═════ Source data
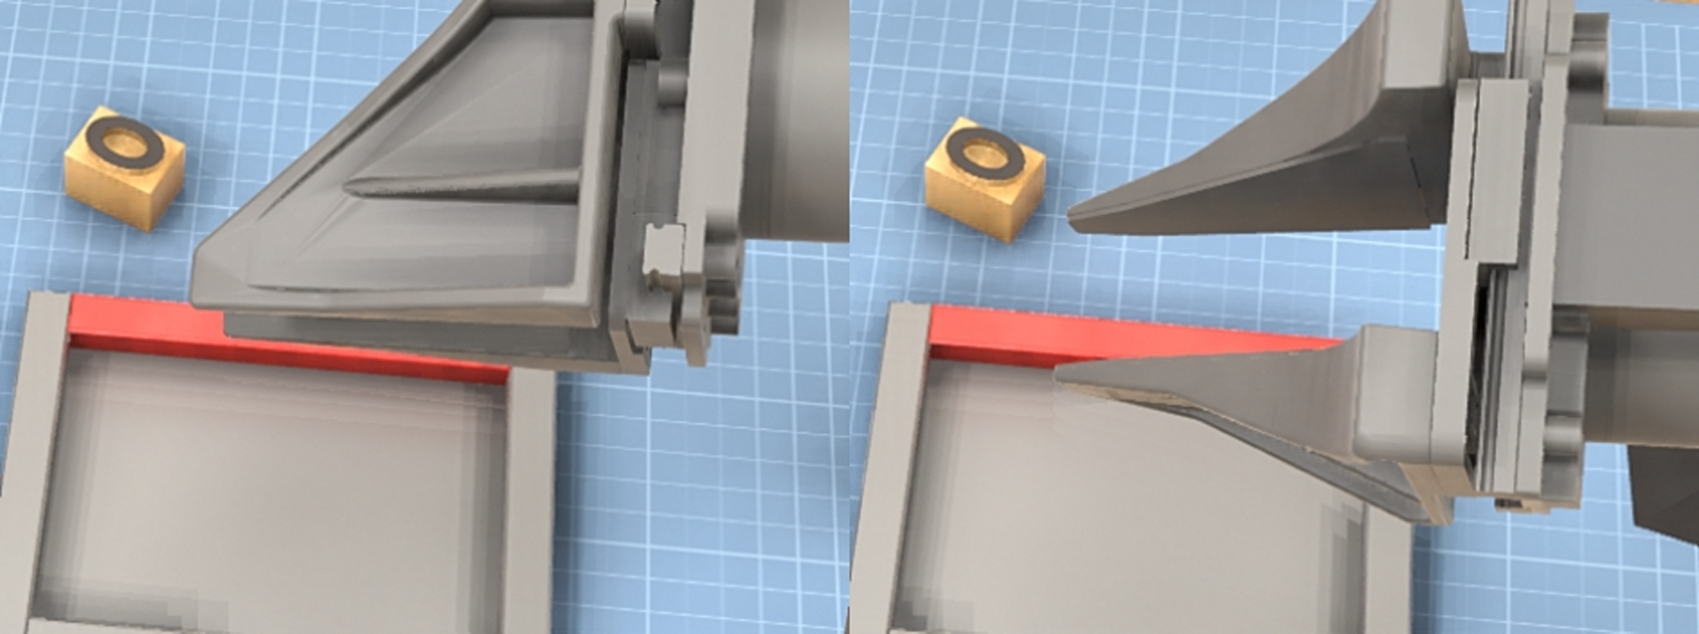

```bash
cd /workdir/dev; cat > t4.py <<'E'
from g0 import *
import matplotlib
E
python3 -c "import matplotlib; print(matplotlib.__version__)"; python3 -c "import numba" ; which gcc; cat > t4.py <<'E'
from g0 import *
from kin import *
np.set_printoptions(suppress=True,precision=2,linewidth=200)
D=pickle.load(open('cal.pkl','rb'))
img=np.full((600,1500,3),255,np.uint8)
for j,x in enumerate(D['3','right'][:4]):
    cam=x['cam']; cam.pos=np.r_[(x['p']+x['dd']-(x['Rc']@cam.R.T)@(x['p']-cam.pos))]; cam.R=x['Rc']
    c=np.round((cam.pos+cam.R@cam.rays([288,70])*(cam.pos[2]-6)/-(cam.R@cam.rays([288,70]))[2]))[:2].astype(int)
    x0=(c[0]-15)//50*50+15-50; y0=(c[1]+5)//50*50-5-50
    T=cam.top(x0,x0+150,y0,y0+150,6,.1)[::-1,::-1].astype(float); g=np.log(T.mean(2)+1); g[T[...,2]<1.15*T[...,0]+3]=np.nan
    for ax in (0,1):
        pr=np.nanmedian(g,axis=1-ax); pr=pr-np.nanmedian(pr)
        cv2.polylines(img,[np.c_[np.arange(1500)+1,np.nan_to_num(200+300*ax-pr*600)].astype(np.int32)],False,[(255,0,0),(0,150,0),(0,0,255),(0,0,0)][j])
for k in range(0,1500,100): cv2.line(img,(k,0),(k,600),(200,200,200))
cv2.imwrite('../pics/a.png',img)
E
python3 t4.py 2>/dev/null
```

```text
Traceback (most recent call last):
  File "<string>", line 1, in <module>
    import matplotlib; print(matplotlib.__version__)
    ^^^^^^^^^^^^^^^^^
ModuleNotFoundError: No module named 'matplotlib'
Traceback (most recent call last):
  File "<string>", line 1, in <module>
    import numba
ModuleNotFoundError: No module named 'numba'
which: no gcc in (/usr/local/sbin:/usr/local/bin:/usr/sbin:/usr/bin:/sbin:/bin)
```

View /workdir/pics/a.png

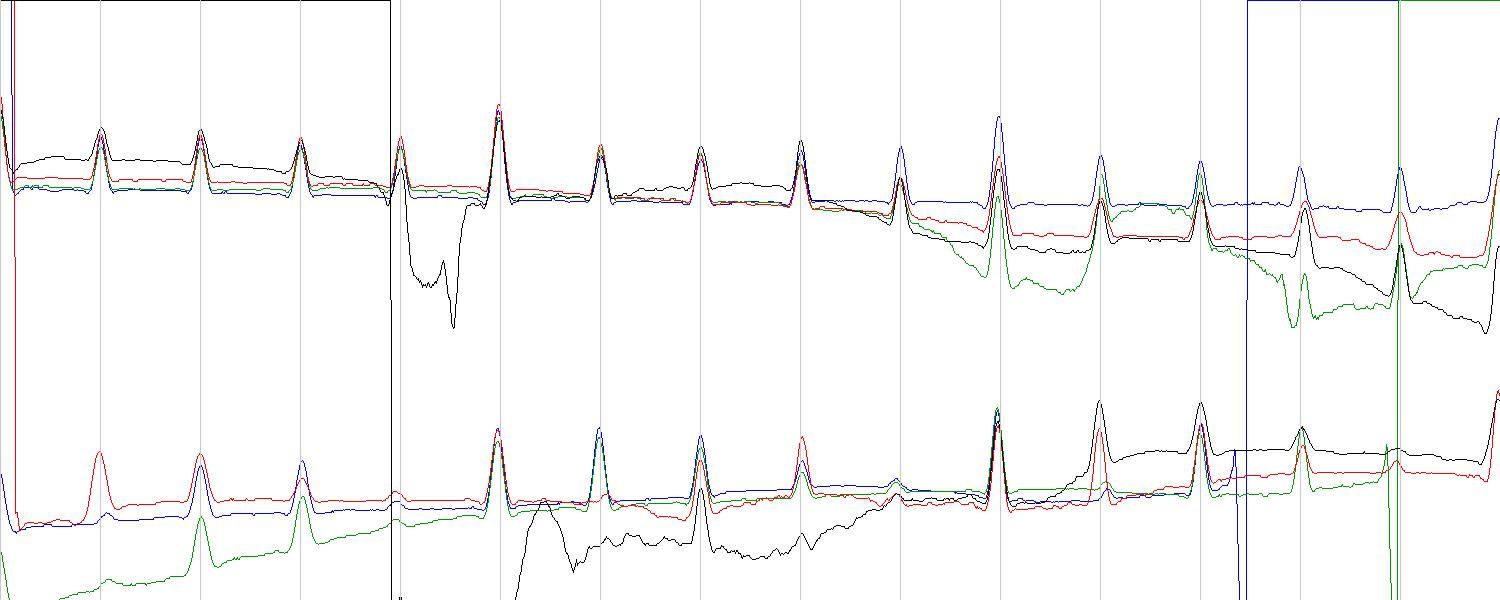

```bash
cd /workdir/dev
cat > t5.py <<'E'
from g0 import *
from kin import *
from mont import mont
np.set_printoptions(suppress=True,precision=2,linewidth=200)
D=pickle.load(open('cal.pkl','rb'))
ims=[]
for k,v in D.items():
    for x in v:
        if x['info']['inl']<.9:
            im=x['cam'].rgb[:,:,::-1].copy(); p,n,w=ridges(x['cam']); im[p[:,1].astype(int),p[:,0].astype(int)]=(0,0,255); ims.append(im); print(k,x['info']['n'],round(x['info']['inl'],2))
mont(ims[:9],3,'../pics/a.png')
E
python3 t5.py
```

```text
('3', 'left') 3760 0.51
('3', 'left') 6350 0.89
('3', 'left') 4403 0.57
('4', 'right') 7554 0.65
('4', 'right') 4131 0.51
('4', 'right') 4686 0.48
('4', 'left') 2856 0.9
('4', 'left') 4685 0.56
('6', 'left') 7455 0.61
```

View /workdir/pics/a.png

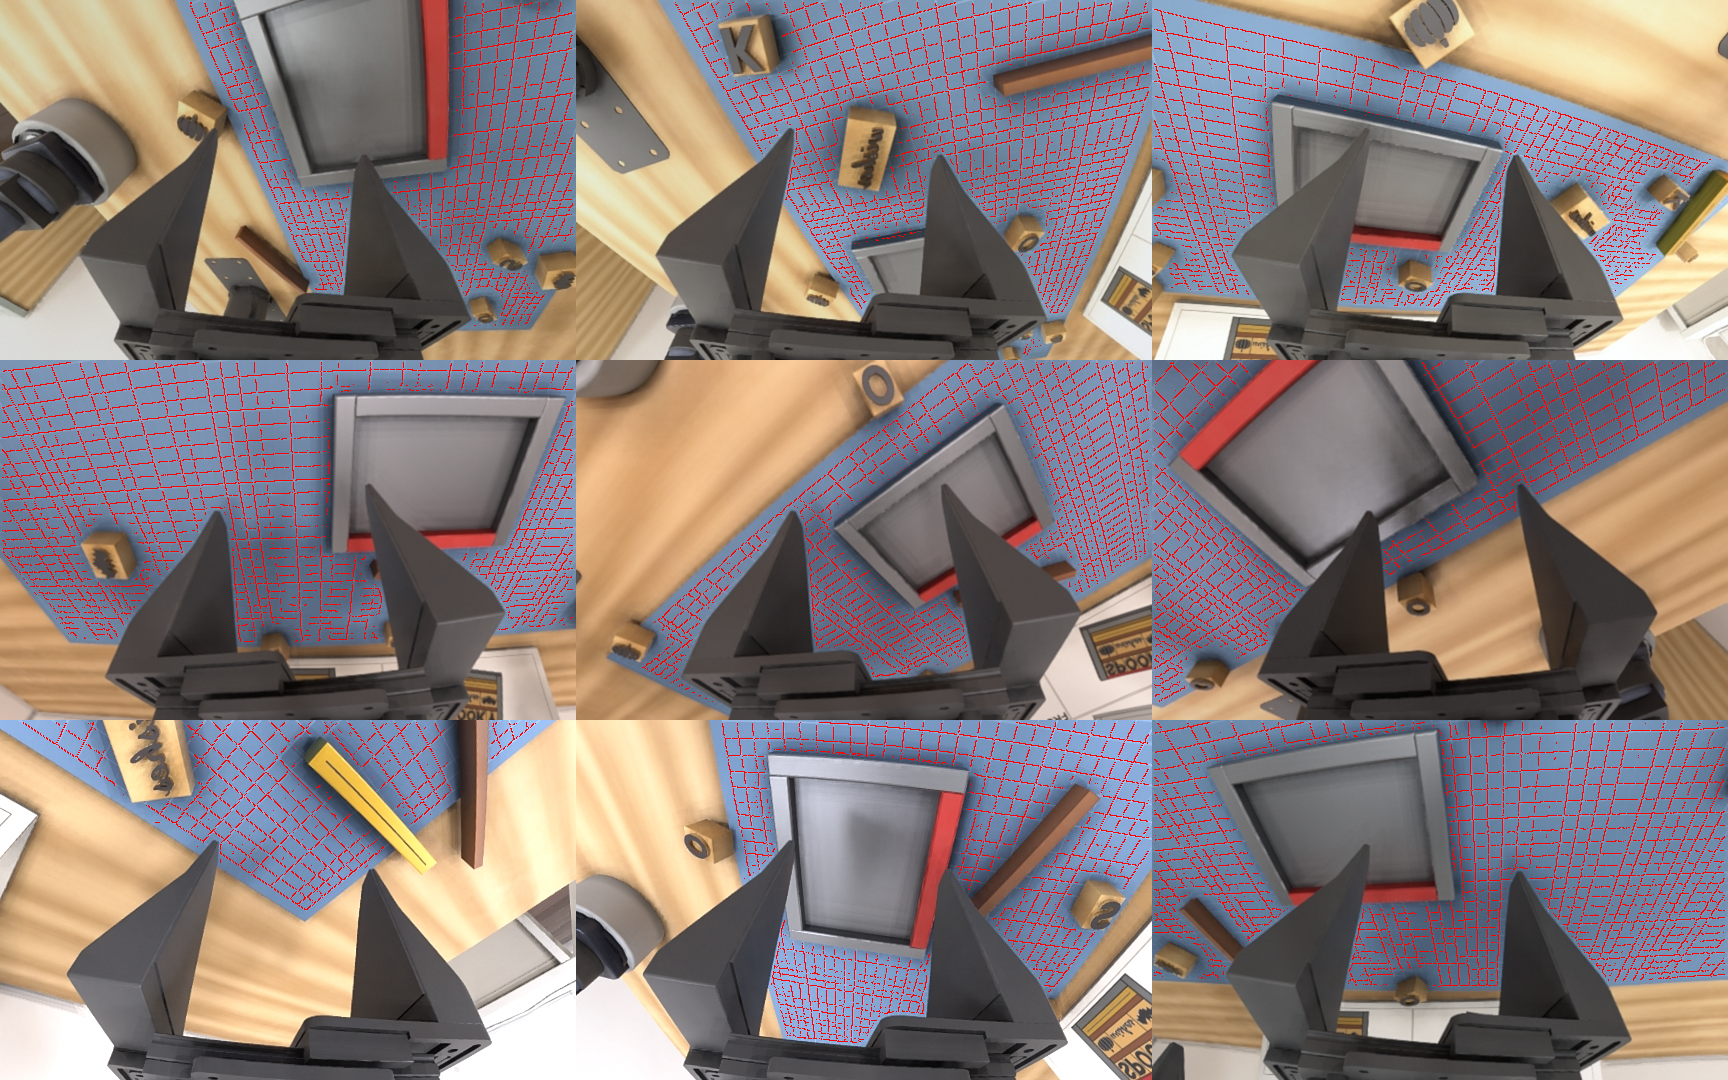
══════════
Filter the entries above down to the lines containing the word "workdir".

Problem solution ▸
cd /workdir/dev; cat > t4.py <<'E'
View /workdir/pics/a.png
cd /workdir/dev
View /workdir/pics/a.png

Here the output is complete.